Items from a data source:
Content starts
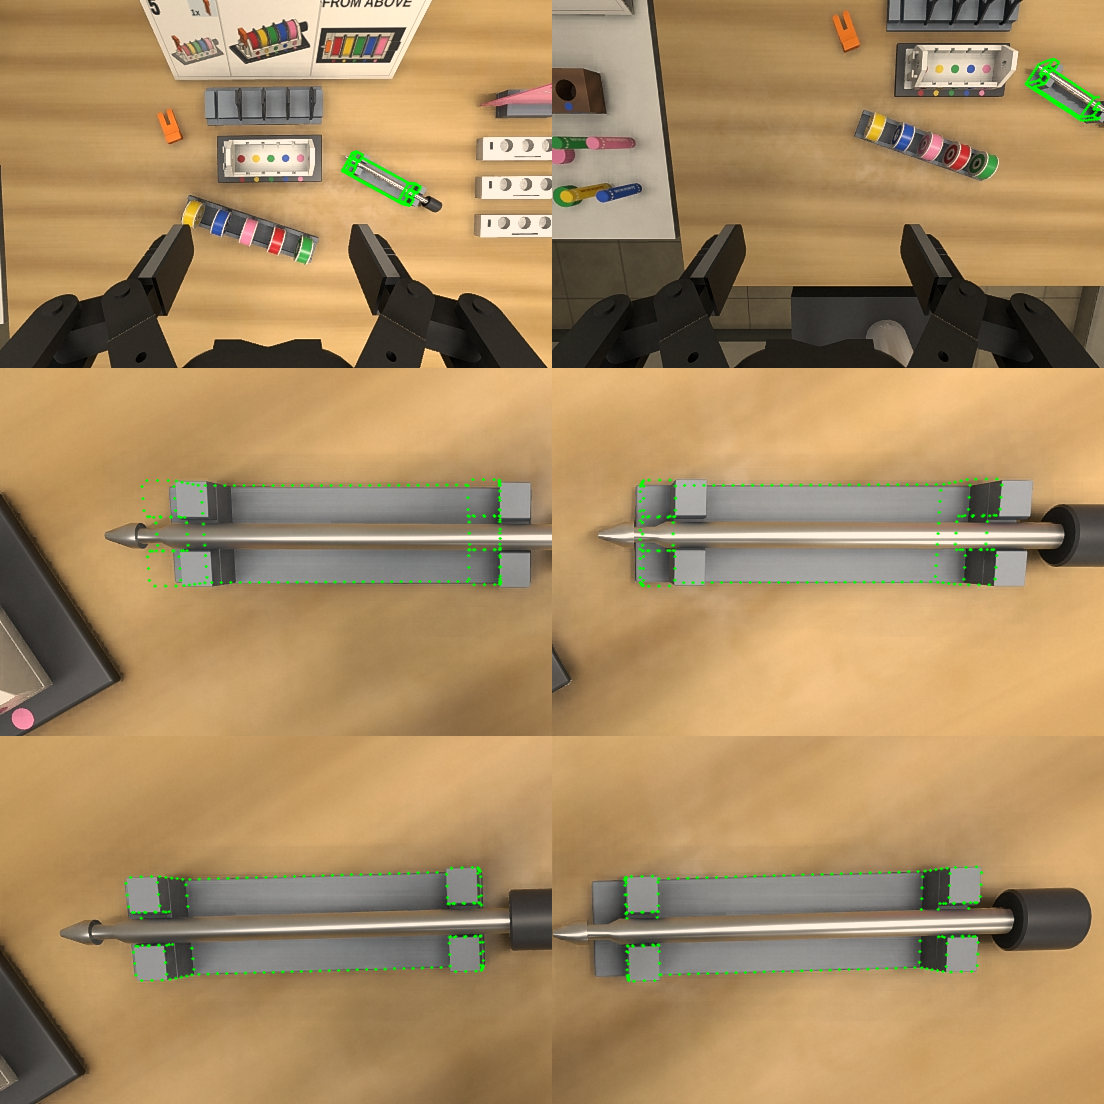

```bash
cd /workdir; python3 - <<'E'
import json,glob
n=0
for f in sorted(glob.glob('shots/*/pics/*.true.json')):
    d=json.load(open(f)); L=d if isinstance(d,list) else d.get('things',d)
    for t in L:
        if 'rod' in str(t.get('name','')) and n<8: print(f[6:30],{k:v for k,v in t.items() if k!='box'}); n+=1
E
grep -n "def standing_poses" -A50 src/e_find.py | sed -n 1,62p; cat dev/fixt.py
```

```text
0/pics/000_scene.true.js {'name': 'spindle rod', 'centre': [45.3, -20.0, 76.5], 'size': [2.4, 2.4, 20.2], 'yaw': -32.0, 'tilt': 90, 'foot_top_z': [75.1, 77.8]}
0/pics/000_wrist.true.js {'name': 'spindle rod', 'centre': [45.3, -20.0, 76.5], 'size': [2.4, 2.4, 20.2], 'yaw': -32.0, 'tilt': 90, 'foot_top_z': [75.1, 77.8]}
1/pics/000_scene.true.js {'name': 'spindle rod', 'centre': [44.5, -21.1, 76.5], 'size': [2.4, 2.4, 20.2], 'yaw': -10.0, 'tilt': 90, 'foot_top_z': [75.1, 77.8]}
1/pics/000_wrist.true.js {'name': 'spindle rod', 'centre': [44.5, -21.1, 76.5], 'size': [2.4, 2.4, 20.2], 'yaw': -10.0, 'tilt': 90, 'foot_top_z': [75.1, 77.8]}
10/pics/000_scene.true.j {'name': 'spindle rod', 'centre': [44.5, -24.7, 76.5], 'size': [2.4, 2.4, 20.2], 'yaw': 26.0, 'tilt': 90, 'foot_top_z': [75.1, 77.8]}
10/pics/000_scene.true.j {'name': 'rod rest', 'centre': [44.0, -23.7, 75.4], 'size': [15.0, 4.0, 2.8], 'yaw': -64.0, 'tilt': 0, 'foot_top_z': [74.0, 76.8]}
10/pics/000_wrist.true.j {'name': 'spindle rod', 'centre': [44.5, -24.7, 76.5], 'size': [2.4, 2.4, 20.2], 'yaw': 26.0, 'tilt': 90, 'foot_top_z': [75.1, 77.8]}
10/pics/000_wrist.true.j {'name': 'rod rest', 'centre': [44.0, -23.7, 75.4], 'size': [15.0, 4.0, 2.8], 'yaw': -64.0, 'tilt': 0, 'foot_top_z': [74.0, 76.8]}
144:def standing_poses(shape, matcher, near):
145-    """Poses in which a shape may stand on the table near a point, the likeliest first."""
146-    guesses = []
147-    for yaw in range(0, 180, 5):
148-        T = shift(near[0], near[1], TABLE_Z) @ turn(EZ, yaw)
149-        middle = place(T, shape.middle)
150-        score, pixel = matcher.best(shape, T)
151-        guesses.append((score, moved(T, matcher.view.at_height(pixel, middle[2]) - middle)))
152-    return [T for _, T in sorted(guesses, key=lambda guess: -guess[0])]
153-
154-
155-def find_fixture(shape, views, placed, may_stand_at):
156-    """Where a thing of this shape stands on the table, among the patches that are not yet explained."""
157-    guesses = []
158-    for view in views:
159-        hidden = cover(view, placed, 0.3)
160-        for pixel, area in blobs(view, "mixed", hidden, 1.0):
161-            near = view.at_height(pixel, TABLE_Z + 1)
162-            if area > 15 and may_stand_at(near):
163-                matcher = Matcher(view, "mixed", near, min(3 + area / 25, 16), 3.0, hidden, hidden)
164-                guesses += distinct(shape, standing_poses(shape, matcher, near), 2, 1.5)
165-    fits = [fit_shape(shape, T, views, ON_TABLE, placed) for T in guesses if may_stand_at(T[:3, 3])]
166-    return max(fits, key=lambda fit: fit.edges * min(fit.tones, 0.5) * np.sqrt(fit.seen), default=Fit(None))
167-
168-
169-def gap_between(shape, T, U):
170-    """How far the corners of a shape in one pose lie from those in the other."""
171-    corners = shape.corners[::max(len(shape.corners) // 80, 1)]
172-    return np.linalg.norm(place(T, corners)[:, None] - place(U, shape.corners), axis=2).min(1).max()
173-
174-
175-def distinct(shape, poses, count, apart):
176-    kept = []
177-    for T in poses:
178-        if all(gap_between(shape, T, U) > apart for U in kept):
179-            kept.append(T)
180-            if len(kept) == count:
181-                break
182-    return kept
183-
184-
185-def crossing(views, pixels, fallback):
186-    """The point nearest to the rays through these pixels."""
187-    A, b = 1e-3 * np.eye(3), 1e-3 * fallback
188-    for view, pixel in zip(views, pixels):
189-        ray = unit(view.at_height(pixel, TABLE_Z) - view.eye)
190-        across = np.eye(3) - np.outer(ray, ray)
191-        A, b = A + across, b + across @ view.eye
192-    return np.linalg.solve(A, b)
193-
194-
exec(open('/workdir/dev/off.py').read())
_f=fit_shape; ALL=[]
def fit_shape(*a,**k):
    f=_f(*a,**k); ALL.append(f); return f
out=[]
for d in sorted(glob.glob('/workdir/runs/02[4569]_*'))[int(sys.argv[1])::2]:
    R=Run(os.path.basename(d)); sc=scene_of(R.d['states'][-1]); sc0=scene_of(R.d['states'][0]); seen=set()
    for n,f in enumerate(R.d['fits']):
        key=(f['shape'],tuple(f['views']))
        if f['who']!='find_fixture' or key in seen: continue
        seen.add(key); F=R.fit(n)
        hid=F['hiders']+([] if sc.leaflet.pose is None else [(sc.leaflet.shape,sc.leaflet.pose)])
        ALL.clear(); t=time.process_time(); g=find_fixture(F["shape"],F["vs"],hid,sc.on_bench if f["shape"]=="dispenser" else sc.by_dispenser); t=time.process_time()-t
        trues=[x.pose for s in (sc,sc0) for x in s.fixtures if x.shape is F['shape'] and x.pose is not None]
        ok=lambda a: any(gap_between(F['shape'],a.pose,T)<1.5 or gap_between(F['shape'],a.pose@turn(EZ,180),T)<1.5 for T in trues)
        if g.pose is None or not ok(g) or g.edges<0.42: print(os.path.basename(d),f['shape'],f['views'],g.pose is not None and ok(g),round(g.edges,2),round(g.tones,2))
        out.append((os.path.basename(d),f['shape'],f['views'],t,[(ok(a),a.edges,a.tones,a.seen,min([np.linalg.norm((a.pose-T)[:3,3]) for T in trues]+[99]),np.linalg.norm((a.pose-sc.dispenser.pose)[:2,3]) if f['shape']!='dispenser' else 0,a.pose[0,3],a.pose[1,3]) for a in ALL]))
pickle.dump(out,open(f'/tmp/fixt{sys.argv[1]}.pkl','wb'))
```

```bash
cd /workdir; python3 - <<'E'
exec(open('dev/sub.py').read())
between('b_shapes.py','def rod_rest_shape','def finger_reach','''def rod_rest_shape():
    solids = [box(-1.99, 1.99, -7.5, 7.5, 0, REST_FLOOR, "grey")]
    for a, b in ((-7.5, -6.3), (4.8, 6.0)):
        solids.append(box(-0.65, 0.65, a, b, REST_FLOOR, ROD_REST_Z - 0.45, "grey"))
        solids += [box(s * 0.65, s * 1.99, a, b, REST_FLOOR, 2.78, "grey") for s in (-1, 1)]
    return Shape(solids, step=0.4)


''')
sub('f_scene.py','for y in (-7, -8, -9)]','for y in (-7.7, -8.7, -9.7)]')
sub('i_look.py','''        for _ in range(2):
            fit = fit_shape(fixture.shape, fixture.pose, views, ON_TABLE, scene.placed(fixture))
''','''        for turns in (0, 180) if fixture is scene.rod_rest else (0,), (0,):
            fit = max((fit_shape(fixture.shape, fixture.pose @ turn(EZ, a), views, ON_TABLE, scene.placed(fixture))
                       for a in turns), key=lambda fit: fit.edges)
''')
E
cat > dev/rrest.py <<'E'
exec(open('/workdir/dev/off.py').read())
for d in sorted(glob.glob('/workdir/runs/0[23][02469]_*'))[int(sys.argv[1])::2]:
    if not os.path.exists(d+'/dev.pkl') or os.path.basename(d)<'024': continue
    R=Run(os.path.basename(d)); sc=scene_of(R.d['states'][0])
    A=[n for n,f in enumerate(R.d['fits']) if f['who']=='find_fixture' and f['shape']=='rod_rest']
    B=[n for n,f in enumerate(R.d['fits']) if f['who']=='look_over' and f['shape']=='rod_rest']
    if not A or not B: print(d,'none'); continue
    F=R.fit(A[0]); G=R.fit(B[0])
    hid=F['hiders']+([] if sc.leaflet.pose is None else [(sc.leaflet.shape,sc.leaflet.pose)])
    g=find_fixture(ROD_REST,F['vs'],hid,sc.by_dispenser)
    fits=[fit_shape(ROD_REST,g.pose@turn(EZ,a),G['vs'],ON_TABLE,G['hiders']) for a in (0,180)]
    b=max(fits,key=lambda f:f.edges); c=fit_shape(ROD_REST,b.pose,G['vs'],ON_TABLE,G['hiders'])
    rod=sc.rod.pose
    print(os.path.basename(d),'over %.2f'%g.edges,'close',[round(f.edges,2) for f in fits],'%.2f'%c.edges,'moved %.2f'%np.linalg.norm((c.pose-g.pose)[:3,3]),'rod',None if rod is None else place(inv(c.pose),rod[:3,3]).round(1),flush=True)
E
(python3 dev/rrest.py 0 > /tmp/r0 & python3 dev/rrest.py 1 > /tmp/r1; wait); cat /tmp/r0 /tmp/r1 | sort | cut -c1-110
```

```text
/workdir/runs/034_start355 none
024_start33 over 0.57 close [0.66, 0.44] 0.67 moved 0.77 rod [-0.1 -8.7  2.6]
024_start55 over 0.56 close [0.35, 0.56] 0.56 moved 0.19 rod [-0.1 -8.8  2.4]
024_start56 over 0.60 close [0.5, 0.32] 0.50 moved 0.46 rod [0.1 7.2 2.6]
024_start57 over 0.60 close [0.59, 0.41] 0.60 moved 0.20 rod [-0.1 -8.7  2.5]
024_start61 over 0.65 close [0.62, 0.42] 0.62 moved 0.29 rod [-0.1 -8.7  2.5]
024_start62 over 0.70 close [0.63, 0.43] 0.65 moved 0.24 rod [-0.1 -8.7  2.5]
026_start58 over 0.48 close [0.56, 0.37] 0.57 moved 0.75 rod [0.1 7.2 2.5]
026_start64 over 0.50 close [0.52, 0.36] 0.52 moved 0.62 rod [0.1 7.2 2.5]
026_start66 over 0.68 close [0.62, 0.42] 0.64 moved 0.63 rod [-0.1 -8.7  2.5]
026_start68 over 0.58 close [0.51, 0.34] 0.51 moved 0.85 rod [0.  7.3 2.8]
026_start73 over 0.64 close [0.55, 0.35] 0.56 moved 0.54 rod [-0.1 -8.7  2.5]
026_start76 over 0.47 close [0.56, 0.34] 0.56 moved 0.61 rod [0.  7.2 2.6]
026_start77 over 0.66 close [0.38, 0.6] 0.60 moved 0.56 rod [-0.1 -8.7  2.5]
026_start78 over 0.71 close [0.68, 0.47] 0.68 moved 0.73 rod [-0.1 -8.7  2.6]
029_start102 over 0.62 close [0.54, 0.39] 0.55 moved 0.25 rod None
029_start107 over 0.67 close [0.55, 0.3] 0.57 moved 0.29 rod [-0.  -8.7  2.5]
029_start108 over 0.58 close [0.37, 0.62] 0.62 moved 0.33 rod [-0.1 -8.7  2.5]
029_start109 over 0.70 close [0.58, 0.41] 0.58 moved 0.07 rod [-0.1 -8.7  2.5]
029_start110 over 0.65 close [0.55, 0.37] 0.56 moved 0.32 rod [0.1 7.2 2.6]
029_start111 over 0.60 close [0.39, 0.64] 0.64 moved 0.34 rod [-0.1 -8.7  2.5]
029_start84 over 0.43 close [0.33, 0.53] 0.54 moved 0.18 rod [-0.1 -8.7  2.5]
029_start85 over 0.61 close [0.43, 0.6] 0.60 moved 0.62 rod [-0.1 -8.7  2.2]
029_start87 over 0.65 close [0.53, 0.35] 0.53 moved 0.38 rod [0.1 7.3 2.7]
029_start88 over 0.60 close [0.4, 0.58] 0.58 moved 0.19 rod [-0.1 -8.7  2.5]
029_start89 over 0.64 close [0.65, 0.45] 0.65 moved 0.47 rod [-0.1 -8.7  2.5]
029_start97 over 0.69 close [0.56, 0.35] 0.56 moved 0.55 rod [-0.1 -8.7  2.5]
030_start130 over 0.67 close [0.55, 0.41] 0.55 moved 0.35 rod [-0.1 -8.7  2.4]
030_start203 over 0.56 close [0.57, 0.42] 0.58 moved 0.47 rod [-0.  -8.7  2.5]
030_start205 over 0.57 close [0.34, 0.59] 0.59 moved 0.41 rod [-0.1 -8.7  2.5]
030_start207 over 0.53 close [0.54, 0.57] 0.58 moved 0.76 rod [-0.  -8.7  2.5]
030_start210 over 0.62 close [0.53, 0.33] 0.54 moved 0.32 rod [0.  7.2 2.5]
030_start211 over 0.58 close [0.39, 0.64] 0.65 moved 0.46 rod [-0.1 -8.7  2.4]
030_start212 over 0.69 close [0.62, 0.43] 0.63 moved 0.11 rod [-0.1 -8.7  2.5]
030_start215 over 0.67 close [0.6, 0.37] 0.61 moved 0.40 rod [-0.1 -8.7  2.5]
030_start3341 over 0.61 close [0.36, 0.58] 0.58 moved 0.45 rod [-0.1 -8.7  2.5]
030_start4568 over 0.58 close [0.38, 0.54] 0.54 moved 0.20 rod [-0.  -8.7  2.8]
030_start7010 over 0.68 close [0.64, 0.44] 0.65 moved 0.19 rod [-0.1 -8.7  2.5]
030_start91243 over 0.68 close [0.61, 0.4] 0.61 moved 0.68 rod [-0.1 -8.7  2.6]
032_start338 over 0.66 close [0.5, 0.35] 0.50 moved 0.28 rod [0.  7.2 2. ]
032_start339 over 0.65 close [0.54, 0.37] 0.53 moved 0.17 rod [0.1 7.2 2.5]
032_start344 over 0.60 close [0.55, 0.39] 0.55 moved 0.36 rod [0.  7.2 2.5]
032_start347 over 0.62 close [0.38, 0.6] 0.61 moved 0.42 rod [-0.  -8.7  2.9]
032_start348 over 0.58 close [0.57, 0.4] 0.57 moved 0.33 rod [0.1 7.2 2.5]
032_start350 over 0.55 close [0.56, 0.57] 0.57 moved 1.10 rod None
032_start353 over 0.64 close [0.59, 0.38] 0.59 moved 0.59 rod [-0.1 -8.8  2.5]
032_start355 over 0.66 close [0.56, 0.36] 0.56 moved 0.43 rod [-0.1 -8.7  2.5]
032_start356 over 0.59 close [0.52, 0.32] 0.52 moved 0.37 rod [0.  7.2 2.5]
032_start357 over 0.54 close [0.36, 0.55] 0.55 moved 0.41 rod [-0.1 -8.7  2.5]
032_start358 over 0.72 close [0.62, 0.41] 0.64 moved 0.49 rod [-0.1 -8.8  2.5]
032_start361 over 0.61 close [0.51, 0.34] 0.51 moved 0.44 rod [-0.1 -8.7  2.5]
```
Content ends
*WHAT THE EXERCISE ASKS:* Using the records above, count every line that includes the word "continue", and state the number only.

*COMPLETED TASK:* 3